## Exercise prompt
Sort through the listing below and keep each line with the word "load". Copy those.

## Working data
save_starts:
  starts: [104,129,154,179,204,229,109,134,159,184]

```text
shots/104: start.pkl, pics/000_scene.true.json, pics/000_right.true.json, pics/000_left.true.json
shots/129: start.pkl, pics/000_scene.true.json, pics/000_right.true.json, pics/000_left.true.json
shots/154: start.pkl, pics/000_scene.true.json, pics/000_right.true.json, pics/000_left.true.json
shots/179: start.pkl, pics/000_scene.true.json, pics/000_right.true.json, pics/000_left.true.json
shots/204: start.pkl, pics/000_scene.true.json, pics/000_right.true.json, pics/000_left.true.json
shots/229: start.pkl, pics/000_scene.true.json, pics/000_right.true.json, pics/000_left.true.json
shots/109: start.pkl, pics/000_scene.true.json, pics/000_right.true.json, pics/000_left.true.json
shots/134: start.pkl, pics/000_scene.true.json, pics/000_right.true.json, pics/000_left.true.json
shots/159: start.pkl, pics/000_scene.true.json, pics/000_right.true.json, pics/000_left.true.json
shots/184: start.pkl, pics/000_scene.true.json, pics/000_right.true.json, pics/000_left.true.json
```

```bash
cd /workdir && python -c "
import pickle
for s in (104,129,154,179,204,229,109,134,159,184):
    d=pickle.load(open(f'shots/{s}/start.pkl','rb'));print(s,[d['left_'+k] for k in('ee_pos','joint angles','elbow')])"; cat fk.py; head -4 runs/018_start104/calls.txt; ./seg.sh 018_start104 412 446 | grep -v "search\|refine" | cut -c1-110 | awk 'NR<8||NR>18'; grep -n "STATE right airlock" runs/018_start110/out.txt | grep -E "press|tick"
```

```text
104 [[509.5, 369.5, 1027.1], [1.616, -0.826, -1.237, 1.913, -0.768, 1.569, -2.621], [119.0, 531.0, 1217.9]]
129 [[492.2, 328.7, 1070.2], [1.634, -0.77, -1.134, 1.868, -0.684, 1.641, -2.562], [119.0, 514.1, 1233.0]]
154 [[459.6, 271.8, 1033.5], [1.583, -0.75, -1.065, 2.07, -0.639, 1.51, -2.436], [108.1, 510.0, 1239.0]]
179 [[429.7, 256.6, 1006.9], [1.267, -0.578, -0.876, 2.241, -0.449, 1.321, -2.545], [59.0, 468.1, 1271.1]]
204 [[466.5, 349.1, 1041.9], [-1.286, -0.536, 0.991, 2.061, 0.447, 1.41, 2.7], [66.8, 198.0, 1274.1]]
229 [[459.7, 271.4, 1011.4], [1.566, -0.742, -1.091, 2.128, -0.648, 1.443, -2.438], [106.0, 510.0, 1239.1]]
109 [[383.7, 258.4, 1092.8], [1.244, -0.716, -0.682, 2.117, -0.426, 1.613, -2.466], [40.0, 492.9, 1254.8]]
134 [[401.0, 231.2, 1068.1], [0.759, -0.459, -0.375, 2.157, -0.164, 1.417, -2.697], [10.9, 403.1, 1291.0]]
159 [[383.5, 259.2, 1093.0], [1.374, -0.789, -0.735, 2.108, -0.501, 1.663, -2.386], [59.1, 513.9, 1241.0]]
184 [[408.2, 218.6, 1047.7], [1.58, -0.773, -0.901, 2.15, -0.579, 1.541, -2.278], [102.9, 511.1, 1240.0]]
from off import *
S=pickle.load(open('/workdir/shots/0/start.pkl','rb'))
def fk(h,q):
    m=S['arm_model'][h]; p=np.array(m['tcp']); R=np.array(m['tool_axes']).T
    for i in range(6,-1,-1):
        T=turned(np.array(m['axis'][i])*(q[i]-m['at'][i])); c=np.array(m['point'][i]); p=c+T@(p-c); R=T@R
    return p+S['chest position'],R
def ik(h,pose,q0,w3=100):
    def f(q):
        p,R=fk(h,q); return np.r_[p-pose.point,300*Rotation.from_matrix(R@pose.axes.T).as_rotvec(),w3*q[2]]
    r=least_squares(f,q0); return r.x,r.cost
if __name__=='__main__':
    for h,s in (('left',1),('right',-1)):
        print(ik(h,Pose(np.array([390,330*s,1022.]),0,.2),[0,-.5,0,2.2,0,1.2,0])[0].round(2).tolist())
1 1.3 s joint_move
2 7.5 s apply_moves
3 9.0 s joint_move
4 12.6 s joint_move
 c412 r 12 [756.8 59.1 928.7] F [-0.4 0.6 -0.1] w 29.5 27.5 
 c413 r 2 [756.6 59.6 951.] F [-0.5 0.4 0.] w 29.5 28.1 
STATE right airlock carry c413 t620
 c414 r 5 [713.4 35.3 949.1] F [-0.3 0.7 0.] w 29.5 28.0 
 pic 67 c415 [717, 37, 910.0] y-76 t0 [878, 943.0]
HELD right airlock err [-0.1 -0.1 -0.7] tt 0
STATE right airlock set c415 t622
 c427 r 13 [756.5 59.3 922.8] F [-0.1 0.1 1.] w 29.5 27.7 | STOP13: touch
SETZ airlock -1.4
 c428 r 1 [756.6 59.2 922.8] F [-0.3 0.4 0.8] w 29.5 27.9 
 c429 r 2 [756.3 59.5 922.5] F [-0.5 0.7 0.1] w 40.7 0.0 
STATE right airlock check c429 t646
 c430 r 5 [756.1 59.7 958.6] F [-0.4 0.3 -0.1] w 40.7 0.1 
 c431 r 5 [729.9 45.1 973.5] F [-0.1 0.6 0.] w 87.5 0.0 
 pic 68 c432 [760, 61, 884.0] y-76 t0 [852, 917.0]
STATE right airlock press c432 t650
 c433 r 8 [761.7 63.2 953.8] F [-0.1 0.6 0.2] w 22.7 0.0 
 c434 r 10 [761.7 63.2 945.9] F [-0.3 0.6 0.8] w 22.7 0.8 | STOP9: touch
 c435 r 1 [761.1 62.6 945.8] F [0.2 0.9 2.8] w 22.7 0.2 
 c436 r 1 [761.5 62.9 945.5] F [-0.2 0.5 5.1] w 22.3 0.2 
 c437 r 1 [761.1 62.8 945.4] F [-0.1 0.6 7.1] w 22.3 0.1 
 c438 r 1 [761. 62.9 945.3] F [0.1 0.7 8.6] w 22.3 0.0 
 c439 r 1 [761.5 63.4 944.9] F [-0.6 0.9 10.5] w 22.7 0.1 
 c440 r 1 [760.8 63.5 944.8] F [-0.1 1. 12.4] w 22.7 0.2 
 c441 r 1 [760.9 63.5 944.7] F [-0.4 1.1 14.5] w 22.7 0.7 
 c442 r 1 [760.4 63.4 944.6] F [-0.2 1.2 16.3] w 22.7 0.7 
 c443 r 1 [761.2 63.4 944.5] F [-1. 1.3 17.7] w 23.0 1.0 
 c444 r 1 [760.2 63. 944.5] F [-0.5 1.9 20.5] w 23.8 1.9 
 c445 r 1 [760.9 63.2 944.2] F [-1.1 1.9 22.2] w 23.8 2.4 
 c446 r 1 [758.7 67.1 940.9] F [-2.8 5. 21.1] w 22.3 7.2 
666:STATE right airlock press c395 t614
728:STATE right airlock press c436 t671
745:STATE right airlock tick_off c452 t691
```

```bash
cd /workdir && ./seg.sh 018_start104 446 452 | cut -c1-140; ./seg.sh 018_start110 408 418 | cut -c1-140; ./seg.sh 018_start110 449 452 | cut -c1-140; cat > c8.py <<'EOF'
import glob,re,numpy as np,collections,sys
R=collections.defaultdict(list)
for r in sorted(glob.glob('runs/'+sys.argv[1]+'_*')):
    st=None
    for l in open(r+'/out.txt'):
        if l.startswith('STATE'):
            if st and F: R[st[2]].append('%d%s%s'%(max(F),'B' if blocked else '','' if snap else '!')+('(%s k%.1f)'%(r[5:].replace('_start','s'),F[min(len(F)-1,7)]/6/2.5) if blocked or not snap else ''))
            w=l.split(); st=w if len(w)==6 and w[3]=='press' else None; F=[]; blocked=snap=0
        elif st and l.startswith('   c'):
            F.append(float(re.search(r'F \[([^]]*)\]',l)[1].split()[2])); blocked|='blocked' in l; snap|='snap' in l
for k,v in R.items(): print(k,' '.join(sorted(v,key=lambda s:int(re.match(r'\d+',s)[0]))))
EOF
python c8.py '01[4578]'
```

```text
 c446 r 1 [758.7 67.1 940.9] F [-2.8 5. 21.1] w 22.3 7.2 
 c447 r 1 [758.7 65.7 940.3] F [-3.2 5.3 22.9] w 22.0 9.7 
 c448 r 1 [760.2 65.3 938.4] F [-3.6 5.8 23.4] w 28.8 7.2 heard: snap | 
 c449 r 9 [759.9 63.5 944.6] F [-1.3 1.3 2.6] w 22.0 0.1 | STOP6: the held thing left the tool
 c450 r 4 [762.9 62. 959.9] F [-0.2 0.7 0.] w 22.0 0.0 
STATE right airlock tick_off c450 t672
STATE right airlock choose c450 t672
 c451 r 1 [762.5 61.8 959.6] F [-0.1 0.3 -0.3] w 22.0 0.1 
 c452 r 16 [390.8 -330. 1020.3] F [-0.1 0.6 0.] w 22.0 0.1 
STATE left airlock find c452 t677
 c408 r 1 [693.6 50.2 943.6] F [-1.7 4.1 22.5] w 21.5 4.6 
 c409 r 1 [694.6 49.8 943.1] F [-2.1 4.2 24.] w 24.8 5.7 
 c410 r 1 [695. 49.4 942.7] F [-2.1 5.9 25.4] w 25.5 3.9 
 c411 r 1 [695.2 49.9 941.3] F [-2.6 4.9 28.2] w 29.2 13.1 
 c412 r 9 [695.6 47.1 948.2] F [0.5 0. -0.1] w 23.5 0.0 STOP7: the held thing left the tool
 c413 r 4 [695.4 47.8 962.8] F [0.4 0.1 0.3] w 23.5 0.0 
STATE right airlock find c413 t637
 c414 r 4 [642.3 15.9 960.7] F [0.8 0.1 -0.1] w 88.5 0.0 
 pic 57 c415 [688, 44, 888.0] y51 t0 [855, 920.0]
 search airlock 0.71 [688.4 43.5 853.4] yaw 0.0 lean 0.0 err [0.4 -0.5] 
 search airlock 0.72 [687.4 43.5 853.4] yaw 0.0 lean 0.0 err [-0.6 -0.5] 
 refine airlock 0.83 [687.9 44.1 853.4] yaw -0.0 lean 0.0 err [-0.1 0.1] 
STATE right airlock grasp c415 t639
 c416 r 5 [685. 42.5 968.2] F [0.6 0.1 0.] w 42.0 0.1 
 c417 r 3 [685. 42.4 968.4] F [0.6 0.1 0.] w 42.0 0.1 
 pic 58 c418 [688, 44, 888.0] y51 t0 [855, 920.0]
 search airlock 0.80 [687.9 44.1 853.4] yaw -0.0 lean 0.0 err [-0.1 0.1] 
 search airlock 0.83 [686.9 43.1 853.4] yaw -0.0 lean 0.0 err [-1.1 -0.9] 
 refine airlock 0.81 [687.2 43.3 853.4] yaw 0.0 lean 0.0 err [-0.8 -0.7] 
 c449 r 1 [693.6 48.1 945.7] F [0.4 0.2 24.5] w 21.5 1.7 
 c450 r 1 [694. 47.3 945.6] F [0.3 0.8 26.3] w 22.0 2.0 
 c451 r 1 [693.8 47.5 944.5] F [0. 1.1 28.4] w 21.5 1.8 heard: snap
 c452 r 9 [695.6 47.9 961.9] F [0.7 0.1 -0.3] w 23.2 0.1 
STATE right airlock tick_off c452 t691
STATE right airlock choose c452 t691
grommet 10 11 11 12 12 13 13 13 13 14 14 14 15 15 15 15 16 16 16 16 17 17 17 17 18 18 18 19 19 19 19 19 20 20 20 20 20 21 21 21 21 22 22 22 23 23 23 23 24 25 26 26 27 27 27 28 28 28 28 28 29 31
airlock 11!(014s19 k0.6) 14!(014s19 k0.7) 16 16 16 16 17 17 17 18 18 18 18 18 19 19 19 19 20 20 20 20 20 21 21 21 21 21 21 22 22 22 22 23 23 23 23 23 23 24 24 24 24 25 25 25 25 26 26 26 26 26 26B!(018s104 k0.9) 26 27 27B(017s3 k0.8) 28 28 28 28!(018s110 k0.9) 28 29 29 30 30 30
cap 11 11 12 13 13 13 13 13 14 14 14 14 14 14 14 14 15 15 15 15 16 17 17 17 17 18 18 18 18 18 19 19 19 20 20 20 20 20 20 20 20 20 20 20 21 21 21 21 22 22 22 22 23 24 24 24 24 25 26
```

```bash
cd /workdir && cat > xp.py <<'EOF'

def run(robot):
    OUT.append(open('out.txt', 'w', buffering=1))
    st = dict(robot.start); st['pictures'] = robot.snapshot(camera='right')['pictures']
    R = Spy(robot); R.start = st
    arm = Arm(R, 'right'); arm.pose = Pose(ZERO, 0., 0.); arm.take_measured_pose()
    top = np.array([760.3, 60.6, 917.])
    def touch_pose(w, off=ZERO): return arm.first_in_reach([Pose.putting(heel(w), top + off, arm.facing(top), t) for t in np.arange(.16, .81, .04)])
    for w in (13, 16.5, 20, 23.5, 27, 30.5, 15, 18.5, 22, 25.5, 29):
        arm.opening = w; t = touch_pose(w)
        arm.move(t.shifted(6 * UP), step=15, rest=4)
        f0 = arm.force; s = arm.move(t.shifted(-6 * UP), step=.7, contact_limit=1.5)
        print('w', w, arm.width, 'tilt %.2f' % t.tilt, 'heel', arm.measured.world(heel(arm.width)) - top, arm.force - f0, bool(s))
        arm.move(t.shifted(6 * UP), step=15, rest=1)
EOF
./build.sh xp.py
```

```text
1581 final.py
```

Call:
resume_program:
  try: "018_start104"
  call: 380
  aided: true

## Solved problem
    d=pickle.load(open(f'shots/{s}/start.pkl','rb'));print(s,[d['left_'+k] for k in('ee_pos','joint angles','elbow')])"; cat fk.py; head -4 runs/018_start104/calls.txt; ./seg.sh 018_start104 412 446 | grep -v "search\|refine" | cut -c1-110 | awk 'NR<8||NR>18'; grep -n "STATE right airlock" runs/018_start110/out.txt | grep -E "press|tick"
S=pickle.load(open('/workdir/shots/0/start.pkl','rb'))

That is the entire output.